Following a communal disaster, relief transitions to anger like a snap of the fingers. Yes, this same transition occurs following an individual catastrophe, such as a house fire, but in individual losses the transition is gradual, occurring over a longer period. Not being a trained psychologist, I can only speculate upon the reason for the timing difference. My theory is that the quicker transition results from the community-wide pain rather than individual pain. We are reared to despise perceived injustice against others but are more tolerant towards perceived injustice experienced individually.
In short, if it’s just me, I think I’m just feeling sorry for myself; and my mother never allowed that “luxury.” But when others are involved and hurting, my anger is vindicated and seems “righteous.” “Why aren’t you taking care of the community and all those who are hurting,” sounds better, feels better, and is more natural and less self-centered than, “Why aren’t you taking care of me,” – at least in the short term.
According to the article, Psychological Effects of Emergencies found on the American Museum of Natural History website, there are six phases or stages of natural disasters:
- The Warning Stage – As the phase name suggests, this is the phase where the warning is sounded;
- The Impact Stage – The storm hits;
- The Action Stage – This is characterized in the article is the “go mode.” Individuals are in survival mode, doing what is necessary to survive; property is of secondary concern;
- The Honeymoon Stage – Victims are relieved the catastrophe is passed and there is little to no personal injury;
- The Inventory Stage – This is when reality sets in and the full effect of the storm is realized; and
- The Recovery Stage – This is the longest phase marked by the time necessary to recover financially, physically (recover or rebuild property) and emotionally.

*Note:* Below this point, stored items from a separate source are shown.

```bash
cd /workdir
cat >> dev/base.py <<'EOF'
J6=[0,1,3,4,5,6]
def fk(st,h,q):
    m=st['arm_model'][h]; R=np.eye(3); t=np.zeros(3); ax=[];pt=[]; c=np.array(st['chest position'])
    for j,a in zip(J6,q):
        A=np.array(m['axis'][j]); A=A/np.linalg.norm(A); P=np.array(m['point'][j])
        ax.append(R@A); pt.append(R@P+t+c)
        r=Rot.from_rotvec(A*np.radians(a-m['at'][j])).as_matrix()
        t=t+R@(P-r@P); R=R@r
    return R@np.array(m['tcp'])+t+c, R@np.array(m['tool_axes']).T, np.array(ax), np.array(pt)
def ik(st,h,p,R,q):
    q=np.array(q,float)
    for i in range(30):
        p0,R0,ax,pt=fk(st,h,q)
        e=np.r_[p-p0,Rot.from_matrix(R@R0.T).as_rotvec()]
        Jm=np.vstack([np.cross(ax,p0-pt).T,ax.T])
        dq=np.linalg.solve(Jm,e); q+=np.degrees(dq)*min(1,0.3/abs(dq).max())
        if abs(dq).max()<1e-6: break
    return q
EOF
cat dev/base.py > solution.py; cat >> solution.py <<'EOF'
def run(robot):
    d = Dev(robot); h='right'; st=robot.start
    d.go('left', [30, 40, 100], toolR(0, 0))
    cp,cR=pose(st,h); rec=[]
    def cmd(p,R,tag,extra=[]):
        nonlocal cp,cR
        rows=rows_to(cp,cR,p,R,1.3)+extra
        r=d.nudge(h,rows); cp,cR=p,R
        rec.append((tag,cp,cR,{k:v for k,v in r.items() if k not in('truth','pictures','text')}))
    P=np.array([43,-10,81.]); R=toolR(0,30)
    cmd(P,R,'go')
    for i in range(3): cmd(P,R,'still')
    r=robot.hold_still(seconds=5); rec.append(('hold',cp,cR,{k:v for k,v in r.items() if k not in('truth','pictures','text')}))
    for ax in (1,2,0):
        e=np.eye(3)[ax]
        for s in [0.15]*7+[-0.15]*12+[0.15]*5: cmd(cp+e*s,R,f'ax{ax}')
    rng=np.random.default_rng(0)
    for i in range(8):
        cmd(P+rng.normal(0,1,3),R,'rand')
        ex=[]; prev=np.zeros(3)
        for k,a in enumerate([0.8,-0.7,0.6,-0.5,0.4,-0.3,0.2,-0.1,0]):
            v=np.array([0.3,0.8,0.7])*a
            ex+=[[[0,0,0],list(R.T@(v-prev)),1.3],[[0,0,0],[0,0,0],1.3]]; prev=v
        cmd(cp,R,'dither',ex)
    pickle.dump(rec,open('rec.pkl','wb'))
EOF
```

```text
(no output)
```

For simplification (and to make these phases easier to remember), I have renamed the phases and shortened the list to the “5 Rs of Natural Disasters”:
- Rough stuff – this is when the storm hits and people are doing what is necessary to remain safe;
- Relief – This is post-storm when it’s safe to come out. This phase is characterized by statements such as, “Everything is OK, we are happy to be alive;”
- Reality – In this phase, the full effect of the storm is realized. Victims begin to take inventory of what they have lost or suffered;
- Reaction – Individuals and families react to the reality of the situation, often with disbelief, disgust and even anger; and
- Recovery – This is the period during which those victimized by the storm begin returning to their pre-storm “normal” from a financial, physical and emotional perspective. The longest of the phases.
The anger switch is flipped between the “Honeymoon” stage and the “Inventory” stage if considering the phases delineated in the Psychological Effects of Emergencies. If you prefer the “5 Rs” method, anger shows up following the “Relief” phase when “Reality” strikes and the victim “Reacts.” During the “inventory” or “reaction” stage, expect to receive phone calls and emails from ANGRY insureds.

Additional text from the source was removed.